BLOG | A father's High River flood chronicle

Blogger Angela Piovesana walks through how Keith Pelley and his family fared in the flood.

Blogger Angela Piovesana walks through how Keith Pelley and his family fared in the flood

The community of Sunrise was one of the worst hit in High River, Alta. Even after much of the cleanup has been done, some in the community are still not allowed to inhabit their homes. (Jordan Verlage/Canadian Press)

High River residents Angela Piovesana and Amanda Pawlitzki will be blogging over the summer about their experiences during and after the floods that hit southern Alberta.

They'll tell stories of the recovery through the eyes of people who live there.

Keith Pelley told me in early June that he sat with his wife and happily watched their children play in their backyard, grateful for their marriage, their children and their beautiful home.

Life was good, says Pelley, but it didn't stay that way after floodwaters brought devastation to the entire community of High River on June 20. Here is his story.

June 8: Pelley came home from a round of golf to a Harley-Davidson parked in his High River, Alta. garage — a surprise from his wife Denise. The father of a three-and-a-half-year-old girl and an 18-month-old boy, he had put that dream to bed.

June 15: Pelley offered to run the household errands. His Father’s Day gift had been insured the day before and he couldn’t wait to take it for a ride. He put 300 kilometres on his bike that weekend.

June 20: Pelley listened to the radio all morning. By noon, he and his two co-workers headed back into town. Sunrise, the community he lived in, was furthest from the river, but he feared for the homes of his co-workers.

By the time they reached town, streets were blocked off. By 5 p.m. MT, the evacuation order was being enforced for the entire town. His co-workers, who had left to purchase a change of clothes, were not allowed back in to meet up at Pelley’s as planned. By 7 p.m., town officials knocked on the family’s door. Obeying the order to evacuate the house immediately, the family packed their overnight bags and left.

July 11: They were allowed access to their home. Pelley used hip waders, gaining access through the back. His home, a four-level split, was flooded on two levels, water still standing on the second floor.

July 12: He began work on the garage, waiting to start on his basement until water could be pumped out. His new bike was now a casualty of the flood.

July 13: He started on the house. The bottom two floors had to be gutted, taken down to the studs and pressure washed for the drying out process to begin. 

July 19: Alberta Health Services began going door-to-door posting notices that their homes were "uninhabitable." Pelley asked the official to come in and have a look. The official picked up a tiny piece of concrete from the floor and said, "See, we just don’t know what is happening here."

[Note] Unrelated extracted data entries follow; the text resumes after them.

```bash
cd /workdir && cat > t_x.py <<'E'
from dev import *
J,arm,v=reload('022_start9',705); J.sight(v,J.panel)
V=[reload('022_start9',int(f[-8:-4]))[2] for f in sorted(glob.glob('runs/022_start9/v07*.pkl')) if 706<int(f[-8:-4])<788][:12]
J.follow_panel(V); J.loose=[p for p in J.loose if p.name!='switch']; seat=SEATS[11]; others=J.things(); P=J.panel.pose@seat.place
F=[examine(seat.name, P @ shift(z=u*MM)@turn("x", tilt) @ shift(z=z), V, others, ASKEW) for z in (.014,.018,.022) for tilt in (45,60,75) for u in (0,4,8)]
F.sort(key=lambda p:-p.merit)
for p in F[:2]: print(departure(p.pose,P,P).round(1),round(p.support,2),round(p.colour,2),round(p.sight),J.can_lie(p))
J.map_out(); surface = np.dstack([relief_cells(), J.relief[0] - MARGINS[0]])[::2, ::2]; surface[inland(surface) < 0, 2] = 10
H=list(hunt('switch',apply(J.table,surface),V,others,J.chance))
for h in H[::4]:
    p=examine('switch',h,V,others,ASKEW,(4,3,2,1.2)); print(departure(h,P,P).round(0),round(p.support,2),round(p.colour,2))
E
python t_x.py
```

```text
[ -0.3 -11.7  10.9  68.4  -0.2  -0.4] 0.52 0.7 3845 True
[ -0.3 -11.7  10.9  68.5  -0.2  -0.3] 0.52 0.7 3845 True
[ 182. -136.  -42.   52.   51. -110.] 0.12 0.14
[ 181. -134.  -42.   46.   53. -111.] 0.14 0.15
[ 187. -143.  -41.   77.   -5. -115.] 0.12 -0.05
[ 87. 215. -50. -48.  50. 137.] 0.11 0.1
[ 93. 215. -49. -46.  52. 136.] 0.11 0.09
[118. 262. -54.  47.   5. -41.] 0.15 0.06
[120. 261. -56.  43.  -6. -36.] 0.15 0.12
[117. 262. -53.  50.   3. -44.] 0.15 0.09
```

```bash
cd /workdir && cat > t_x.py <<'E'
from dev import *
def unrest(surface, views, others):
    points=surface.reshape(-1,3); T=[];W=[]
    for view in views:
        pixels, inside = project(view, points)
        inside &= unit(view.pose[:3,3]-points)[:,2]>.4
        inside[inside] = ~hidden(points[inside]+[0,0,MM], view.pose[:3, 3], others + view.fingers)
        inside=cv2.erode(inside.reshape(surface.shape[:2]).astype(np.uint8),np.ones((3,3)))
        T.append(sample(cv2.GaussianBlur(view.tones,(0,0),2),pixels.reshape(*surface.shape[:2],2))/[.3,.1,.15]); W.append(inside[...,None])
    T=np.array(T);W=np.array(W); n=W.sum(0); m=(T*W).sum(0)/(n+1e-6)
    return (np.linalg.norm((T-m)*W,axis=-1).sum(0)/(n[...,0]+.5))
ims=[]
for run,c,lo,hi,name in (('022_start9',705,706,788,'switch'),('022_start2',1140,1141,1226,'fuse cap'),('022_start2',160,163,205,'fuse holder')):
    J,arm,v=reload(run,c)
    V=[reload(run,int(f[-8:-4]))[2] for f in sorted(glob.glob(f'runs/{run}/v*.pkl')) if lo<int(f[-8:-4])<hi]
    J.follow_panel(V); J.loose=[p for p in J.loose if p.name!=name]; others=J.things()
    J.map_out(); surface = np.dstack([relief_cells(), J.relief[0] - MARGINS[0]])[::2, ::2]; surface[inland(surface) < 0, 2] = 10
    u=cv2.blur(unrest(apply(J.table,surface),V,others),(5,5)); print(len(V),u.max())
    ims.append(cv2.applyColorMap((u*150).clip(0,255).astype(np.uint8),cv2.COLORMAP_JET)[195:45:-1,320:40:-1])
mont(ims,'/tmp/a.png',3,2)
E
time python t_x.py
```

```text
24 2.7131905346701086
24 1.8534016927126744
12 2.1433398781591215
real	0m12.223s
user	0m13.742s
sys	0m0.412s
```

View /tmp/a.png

Aug. 2: Pelley and his family are living in a house in Okotoks, Alta., that was generously offered to them by a friend. Their home has been sprayed for mold and has dried out completely. A new furnace and hot water tank are on the way — it’s a race against time before a cold night could cause pipes to freeze and burst. The family has registered with Tervita as instructed, but have yet to hear anything.

Aug. 3: The residents of Sunrise will gather for a meeting. A lawyer will be present to answer the one question that is on the mind of the community: What rights does a homeowner have to gain access and make decisions for the cleanup and restoration of their own homes?

Now, says Pelley, everytime he and his wife talk their three-year-old stops them, "Are you guys going to cry again?"

When I ask if they'll replace the bike, Pelley laughs.

"I think I have bigger priorities for that money right now."